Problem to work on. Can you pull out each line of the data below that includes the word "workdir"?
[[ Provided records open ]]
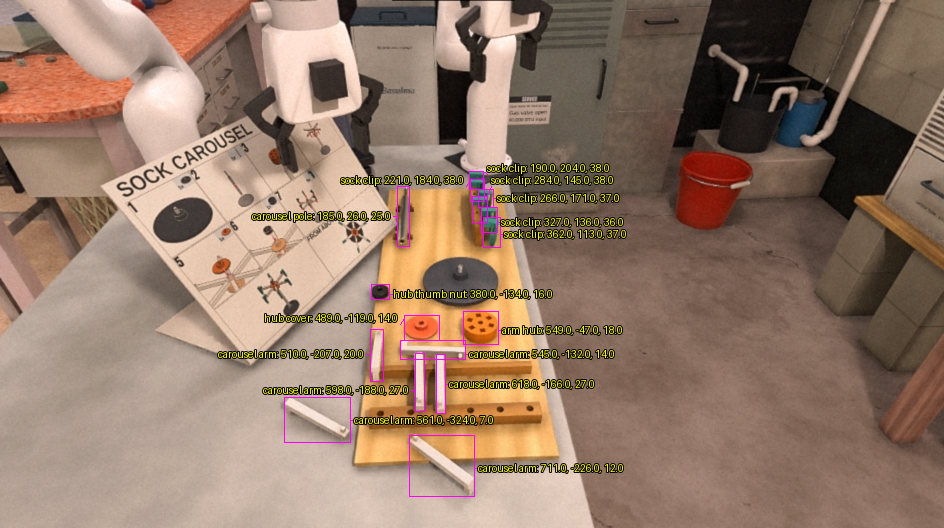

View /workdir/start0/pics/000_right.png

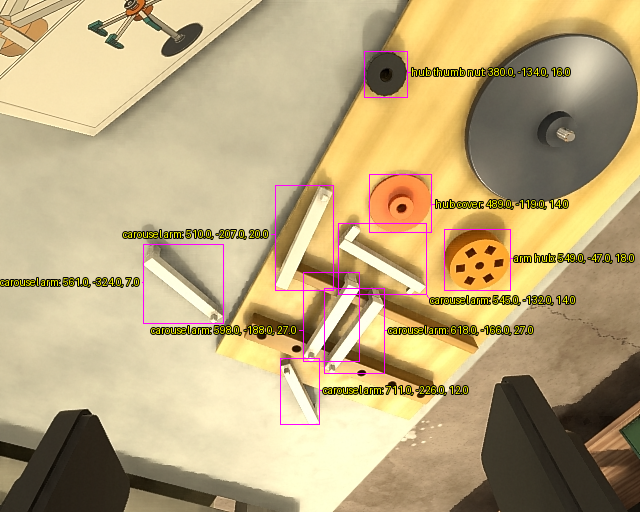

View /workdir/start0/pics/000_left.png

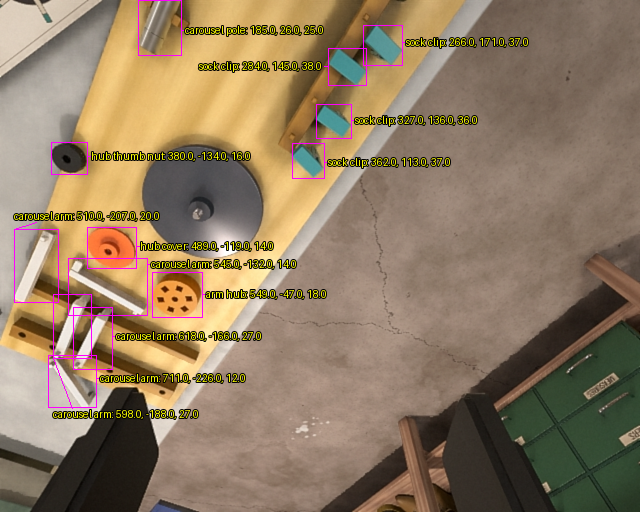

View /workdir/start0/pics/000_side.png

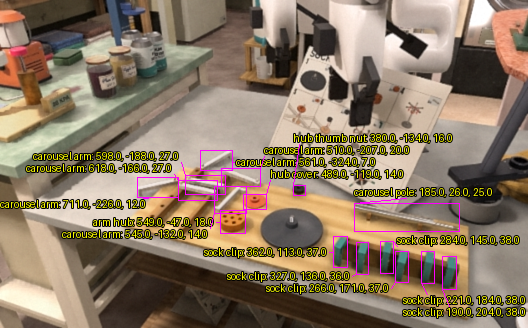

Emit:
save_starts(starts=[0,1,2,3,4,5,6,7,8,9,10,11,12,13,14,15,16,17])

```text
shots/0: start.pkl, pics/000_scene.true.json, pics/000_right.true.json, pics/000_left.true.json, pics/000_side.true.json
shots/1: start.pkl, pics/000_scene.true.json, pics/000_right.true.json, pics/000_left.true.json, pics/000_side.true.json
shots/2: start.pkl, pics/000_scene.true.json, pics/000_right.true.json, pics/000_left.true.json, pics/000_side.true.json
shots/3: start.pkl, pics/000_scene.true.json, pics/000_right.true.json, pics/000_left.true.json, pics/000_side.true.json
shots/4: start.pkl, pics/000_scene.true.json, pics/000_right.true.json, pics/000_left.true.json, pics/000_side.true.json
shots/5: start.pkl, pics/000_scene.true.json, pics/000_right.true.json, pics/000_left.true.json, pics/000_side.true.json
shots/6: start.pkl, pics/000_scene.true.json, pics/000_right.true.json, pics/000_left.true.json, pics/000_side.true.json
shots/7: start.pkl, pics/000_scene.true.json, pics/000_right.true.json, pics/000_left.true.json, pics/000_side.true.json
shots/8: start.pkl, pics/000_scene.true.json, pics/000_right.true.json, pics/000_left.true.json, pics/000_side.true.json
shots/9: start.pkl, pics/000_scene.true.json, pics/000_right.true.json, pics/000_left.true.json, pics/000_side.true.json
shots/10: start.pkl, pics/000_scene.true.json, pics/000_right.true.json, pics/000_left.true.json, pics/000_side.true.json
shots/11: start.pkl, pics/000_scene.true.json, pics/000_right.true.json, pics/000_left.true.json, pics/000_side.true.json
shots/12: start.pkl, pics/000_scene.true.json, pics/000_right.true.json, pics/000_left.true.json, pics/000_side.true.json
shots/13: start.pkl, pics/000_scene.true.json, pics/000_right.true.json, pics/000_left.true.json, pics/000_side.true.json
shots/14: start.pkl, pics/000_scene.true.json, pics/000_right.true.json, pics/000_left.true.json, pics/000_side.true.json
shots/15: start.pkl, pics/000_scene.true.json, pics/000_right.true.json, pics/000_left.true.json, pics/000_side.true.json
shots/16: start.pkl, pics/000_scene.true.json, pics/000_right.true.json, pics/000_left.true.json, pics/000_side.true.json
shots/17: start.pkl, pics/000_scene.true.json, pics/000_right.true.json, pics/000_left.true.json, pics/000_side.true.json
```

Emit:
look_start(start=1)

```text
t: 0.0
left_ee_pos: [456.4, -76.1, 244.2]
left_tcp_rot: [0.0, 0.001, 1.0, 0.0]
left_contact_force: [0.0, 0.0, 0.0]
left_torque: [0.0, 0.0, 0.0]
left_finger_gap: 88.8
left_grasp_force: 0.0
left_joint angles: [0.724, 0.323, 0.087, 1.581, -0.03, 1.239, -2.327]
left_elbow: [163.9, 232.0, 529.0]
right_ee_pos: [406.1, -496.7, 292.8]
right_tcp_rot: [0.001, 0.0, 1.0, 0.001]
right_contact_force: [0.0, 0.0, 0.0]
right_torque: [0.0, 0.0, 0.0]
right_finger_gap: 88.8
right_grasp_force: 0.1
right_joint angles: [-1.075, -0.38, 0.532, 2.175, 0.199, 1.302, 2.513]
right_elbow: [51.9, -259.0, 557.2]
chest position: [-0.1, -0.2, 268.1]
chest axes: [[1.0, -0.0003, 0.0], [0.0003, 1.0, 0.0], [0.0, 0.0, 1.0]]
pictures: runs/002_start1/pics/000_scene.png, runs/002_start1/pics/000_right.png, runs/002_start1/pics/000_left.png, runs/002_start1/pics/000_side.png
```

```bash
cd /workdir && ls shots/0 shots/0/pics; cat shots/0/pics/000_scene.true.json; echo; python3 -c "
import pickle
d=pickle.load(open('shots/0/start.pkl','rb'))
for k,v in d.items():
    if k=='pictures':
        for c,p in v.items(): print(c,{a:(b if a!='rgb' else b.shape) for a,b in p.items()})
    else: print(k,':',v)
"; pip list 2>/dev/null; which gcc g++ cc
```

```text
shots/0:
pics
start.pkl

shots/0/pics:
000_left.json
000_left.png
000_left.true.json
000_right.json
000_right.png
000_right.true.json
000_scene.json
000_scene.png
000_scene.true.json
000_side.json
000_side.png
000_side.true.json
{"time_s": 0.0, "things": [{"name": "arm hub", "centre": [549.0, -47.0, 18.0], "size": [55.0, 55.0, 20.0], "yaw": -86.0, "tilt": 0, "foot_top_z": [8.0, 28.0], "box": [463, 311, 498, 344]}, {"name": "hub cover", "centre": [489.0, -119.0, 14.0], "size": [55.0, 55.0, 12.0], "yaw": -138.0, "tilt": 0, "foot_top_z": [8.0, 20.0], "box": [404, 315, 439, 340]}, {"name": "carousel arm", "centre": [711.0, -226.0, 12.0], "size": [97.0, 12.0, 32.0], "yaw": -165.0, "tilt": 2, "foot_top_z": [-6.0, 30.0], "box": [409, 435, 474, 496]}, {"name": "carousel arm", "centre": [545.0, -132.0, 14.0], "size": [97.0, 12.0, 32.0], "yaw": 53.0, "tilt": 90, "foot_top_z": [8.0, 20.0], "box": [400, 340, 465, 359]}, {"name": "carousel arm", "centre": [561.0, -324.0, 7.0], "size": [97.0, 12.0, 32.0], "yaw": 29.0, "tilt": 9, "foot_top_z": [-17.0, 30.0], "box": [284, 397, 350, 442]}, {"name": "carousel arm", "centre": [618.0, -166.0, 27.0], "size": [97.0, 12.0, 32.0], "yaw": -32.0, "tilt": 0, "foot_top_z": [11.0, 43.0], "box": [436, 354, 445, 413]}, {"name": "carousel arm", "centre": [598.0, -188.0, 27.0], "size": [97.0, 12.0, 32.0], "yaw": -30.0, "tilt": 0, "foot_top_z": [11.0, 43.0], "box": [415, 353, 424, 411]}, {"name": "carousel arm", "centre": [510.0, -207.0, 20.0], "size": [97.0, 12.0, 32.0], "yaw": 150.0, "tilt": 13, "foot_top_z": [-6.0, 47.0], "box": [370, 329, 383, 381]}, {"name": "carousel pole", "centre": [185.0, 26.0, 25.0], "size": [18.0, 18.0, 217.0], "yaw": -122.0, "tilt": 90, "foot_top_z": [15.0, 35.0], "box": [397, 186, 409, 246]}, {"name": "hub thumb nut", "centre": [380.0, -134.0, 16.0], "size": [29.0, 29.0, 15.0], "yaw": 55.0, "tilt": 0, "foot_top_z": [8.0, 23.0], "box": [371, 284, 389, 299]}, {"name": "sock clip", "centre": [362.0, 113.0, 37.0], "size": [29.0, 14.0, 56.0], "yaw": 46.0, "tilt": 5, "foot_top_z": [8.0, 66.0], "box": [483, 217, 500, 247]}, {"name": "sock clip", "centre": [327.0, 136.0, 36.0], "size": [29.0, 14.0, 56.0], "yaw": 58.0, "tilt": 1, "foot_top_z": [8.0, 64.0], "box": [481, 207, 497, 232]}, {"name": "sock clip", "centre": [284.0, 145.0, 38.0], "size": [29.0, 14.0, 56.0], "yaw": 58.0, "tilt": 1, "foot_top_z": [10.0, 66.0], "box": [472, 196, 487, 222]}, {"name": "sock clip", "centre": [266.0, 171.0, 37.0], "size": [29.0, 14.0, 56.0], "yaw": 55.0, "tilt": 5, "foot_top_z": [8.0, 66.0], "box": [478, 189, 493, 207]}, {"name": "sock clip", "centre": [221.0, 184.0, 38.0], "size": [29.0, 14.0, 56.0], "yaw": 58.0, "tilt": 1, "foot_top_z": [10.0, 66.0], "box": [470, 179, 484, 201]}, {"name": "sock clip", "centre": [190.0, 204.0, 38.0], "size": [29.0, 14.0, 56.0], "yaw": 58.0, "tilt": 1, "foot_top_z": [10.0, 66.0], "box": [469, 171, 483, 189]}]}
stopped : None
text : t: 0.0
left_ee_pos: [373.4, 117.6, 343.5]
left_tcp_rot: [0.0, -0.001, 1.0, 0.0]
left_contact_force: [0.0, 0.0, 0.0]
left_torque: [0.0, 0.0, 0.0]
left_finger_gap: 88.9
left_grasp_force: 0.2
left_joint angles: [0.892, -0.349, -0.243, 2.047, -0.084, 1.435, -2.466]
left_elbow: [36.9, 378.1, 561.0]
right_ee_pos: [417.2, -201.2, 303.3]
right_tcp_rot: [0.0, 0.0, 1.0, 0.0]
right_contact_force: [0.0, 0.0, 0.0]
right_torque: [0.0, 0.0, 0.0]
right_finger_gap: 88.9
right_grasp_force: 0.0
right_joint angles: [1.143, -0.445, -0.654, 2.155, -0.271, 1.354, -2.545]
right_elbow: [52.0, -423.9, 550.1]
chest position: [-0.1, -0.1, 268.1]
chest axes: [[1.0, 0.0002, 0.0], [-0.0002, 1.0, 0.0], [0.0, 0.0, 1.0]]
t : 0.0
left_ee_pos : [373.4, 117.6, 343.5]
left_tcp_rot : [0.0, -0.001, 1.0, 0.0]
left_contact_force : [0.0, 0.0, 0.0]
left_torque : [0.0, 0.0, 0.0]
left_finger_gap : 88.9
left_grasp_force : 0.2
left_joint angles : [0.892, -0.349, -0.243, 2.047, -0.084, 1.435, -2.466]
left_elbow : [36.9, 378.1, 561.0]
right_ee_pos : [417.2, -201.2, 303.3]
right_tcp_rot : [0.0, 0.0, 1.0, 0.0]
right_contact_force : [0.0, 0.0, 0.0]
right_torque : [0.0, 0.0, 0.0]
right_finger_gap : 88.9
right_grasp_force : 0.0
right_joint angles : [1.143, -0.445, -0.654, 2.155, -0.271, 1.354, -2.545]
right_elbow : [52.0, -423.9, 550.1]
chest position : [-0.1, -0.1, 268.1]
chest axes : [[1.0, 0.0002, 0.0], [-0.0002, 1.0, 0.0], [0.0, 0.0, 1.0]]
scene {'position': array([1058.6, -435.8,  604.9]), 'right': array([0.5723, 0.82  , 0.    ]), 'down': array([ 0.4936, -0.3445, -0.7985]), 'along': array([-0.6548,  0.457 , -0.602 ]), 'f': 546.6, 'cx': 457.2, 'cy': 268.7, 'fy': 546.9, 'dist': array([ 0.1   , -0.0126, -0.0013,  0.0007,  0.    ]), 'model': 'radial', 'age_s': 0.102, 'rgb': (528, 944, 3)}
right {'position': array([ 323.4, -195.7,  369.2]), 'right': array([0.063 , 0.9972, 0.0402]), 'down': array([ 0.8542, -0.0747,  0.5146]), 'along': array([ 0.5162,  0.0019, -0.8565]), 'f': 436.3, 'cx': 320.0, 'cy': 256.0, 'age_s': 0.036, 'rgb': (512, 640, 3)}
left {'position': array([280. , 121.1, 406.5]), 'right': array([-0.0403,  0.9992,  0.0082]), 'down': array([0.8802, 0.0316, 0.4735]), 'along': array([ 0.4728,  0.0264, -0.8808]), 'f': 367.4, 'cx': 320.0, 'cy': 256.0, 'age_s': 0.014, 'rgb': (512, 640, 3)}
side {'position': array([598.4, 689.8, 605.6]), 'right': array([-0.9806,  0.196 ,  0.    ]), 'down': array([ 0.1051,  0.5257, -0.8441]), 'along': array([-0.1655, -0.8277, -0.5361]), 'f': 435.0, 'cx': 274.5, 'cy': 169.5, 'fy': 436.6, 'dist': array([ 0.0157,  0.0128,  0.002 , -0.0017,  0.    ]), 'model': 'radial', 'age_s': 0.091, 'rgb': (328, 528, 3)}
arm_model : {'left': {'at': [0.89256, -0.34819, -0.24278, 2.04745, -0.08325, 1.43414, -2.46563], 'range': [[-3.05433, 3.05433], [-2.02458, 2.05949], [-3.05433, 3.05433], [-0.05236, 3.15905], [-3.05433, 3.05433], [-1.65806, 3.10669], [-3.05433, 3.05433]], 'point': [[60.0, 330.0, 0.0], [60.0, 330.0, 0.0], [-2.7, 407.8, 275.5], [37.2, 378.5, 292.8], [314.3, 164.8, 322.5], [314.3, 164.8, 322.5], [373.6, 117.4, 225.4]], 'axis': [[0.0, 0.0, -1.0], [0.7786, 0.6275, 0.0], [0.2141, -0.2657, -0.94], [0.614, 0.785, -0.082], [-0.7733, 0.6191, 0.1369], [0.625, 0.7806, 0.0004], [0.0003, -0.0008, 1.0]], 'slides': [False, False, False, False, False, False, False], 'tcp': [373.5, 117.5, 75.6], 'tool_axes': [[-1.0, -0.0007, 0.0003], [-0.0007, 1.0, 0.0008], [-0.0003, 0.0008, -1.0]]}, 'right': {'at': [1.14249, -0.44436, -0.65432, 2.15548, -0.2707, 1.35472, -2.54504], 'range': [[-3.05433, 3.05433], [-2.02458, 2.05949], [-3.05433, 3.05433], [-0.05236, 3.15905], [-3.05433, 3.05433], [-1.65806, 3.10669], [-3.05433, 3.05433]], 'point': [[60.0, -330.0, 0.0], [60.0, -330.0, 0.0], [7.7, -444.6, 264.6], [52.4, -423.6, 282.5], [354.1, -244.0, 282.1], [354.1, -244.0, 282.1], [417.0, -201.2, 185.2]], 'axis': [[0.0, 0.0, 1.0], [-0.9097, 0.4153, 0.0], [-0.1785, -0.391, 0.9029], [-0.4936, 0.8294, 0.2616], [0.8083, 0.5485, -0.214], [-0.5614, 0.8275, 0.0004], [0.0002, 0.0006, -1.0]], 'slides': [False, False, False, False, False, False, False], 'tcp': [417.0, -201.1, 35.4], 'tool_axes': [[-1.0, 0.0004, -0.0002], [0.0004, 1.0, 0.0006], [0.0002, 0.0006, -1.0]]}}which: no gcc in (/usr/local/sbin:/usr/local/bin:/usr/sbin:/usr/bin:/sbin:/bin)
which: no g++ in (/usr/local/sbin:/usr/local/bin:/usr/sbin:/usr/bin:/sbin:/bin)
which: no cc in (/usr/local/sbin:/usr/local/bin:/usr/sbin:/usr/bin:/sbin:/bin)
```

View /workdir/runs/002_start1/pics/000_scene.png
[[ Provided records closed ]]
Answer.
View /workdir/start0/pics/000_right.png
View /workdir/start0/pics/000_left.png
View /workdir/start0/pics/000_side.png
cd /workdir && ls shots/0 shots/0/pics; cat shots/0/pics/000_scene.true.json; echo; python3 -c "
View /workdir/runs/002_start1/pics/000_scene.png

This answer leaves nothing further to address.